Its a good idea to add some commodities, REITs and Trusts in your investments portfolio
Investing in Commodities, Trusts, and REITs: Building a Diversified Income Portfolio
Investing is not limited to stocks and bonds. Commodities (CFD's), trusts, and real estate (REIT) investment vehicles provide powerful alternatives that can enhance diversification, protect against inflation, and generate steady income. Understanding how these asset classes work—and how they complement each other—can help investors build a stronger and more resilient portfolio.
Commodities are raw materials or basic goods that are interchangeable with others of the same type. Their prices are driven mainly by global supply and demand rather than company performance.
Common examples include:
Gold and silver
Crude oil and natural gas
Agricultural products like wheat and coffee
Commodities play a vital role in the global economy, forming the backbone of industries such as energy, manufacturing, and food production.
Commodity prices tend to rise during inflation, helping preserve purchasing power.
They often move differently from stocks and bonds, reducing overall portfolio risk.
Economic growth, geopolitical events, and supply disruptions can create profitable opportunities.
Commodity trusts are investment vehicles that generate income from natural resources or commodity-related activities. Instead of owning the commodity itself, investors own shares in a structure that earns revenue from it.
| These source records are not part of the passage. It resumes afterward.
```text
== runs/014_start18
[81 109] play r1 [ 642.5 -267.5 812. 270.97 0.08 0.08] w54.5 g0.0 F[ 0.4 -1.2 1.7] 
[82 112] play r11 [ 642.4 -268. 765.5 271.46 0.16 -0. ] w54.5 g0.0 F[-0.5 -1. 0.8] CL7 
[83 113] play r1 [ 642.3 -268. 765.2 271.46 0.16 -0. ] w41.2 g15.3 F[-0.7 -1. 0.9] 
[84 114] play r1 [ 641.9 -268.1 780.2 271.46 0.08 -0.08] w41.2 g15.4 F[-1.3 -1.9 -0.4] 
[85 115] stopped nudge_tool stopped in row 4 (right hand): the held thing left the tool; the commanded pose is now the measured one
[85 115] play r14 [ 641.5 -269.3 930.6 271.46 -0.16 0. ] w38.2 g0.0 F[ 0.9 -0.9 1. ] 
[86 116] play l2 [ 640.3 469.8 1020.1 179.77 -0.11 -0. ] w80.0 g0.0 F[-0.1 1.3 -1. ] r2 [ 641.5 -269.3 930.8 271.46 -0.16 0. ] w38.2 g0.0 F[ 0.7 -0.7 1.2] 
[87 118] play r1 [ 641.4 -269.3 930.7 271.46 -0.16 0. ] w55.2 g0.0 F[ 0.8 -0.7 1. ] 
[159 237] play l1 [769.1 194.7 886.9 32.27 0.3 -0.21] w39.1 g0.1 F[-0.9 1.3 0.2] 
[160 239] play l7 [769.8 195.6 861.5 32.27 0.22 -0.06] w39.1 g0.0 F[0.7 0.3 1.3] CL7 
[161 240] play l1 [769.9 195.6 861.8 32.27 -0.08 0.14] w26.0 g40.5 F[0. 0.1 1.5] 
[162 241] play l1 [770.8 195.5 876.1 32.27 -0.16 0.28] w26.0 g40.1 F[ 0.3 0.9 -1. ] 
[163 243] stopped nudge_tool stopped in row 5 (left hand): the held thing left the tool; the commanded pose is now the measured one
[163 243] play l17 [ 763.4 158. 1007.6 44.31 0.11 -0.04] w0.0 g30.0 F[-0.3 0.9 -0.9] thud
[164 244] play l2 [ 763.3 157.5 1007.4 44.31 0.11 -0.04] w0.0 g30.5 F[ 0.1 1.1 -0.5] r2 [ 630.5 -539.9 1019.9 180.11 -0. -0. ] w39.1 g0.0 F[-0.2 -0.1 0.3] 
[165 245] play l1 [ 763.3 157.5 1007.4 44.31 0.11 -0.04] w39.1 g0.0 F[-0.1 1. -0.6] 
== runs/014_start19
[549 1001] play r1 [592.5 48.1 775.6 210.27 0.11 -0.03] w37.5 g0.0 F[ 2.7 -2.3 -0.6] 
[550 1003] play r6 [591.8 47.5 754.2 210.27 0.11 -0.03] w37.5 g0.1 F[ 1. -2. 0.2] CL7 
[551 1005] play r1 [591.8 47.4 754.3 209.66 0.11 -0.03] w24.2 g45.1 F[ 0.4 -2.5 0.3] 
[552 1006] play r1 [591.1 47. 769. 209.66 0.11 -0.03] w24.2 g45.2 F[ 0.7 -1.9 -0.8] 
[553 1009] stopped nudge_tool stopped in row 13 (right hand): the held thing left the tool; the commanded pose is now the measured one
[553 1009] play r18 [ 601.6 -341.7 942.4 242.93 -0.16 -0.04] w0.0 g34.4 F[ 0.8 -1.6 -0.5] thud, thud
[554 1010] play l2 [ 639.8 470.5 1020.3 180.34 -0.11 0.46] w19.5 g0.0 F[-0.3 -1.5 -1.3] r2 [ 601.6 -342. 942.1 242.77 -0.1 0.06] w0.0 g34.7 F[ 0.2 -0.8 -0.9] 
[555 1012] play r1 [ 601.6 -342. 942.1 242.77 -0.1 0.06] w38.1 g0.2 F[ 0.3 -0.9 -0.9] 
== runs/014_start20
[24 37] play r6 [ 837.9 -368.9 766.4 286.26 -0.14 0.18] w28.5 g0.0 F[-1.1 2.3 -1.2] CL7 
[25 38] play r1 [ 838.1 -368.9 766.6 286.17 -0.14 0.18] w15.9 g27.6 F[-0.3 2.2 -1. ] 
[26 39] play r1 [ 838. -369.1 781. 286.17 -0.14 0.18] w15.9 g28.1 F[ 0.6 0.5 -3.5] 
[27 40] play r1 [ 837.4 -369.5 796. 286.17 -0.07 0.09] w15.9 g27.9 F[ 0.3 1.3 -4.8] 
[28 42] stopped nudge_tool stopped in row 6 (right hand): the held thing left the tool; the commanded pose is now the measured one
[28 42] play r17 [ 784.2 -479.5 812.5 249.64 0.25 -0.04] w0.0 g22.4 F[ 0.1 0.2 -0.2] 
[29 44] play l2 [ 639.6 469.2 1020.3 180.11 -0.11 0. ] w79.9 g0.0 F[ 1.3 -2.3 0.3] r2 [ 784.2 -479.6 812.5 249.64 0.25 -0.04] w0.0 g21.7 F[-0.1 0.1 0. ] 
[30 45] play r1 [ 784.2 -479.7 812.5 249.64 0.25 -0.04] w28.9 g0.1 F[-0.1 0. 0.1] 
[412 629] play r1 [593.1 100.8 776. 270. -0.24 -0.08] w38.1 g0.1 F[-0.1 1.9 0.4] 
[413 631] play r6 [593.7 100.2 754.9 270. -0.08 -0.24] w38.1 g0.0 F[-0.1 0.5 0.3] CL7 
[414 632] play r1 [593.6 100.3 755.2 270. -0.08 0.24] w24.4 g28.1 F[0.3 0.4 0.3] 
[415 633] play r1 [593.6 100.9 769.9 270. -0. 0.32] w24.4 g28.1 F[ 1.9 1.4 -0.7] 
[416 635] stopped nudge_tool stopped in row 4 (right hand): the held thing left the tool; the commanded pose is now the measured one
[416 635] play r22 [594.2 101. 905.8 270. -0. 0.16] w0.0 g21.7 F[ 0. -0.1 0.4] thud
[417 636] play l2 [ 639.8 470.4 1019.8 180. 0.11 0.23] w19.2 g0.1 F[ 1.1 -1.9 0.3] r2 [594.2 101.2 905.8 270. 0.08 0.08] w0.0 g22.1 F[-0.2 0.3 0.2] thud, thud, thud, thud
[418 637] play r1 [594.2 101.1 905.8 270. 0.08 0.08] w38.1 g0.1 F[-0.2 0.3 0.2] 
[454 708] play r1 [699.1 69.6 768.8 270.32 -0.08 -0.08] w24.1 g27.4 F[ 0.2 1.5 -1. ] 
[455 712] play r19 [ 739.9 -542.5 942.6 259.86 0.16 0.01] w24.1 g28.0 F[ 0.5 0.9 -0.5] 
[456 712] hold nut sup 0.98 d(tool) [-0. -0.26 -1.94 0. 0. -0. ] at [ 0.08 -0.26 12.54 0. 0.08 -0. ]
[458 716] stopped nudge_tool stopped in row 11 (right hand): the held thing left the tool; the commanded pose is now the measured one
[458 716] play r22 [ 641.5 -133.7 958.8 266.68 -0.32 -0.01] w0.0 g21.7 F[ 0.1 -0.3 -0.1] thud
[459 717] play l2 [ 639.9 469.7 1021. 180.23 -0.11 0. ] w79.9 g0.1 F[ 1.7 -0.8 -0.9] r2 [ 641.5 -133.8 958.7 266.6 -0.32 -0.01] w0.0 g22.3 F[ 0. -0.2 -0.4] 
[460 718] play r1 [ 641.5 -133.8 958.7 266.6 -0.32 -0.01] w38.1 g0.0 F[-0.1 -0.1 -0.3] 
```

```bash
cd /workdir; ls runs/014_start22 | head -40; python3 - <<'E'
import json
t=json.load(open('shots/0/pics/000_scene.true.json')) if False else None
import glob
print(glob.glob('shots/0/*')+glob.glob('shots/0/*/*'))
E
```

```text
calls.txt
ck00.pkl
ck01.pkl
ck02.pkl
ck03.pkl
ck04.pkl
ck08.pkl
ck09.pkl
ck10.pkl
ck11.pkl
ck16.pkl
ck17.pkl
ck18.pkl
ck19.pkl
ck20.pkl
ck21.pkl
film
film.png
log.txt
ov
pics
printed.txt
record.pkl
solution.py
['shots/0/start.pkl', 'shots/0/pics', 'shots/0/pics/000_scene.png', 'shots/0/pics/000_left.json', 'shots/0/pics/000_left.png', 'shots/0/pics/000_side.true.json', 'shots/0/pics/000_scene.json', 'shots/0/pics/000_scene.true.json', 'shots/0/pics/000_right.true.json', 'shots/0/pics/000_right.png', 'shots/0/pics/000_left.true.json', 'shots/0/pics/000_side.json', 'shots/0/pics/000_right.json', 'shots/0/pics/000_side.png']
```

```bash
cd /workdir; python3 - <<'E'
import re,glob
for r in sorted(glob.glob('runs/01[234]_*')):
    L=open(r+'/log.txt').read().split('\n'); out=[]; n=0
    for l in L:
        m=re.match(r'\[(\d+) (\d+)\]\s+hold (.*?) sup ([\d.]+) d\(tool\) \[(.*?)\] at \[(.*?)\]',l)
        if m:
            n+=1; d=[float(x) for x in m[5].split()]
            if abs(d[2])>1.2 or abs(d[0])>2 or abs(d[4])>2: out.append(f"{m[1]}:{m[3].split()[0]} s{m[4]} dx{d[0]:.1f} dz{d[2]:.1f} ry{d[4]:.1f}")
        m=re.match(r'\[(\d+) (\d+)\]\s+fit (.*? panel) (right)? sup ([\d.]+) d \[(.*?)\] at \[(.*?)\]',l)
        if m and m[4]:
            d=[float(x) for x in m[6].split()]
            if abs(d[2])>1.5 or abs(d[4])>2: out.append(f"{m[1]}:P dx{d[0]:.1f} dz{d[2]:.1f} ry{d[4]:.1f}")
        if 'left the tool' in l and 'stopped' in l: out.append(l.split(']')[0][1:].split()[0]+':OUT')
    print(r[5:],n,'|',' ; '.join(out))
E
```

These trusts typically distribute a large portion of their income to investors, making them attractive for dividend-focused strategies.
These trusts receive income from the extraction of oil, gas, or minerals.
High dividend yields
Direct exposure to commodity prices
Income fluctuates with market conditions
These focus on transporting or storing commodities, such as pipelines and terminals.
Stable cash flow
Lower volatility than raw commodities
Dependent on energy demand and regulations
Real Estate Investment Trusts (REITs) are companies or trusts that own and operate income-generating real estate. By law, they distribute most of their income to shareholders as dividends.
While traditionally associated with property (like malls or offices), some REITs are closely linked to commodities.
Certain REITs provide indirect exposure to commodities through real assets:
Farmland REITs: Benefit from agricultural commodity demand
Storage REITs: Store energy products or raw materials
Industrial REITs: Support logistics and supply chains
These REITs combine real estate stability with commodity exposure, making them attractive for income investors.
Combining these three asset classes can create a balanced investment strategy:
Commodities → Growth and inflation protection
Commodity Trusts → High income and resource exposure
REITs → Stability and consistent cash flow
This combination allows investors to benefit from both capital appreciation and passive income.
Commodity prices can be highly volatile
Trust income may fluctuate based on market conditions
REITs are sensitive to interest rates
Global events (politics, weather, supply chains) can impact all three
Diversify across commodities, trusts, and REITs
Focus on long-term trends rather than short-term price movements
Reinvest dividends to maximize returns
Monitor inflation, interest rates, and global demand
Commodities, commodity trusts, and REITs each offer unique advantages. Commodities provide direct exposure to global demand and inflation, trusts deliver strong income from natural resources, and REITs offer stability through real estate-backed cash flow.
When combined thoughtfully, these assets can create a well-diversified, income-generating portfolio that performs across different economic conditions.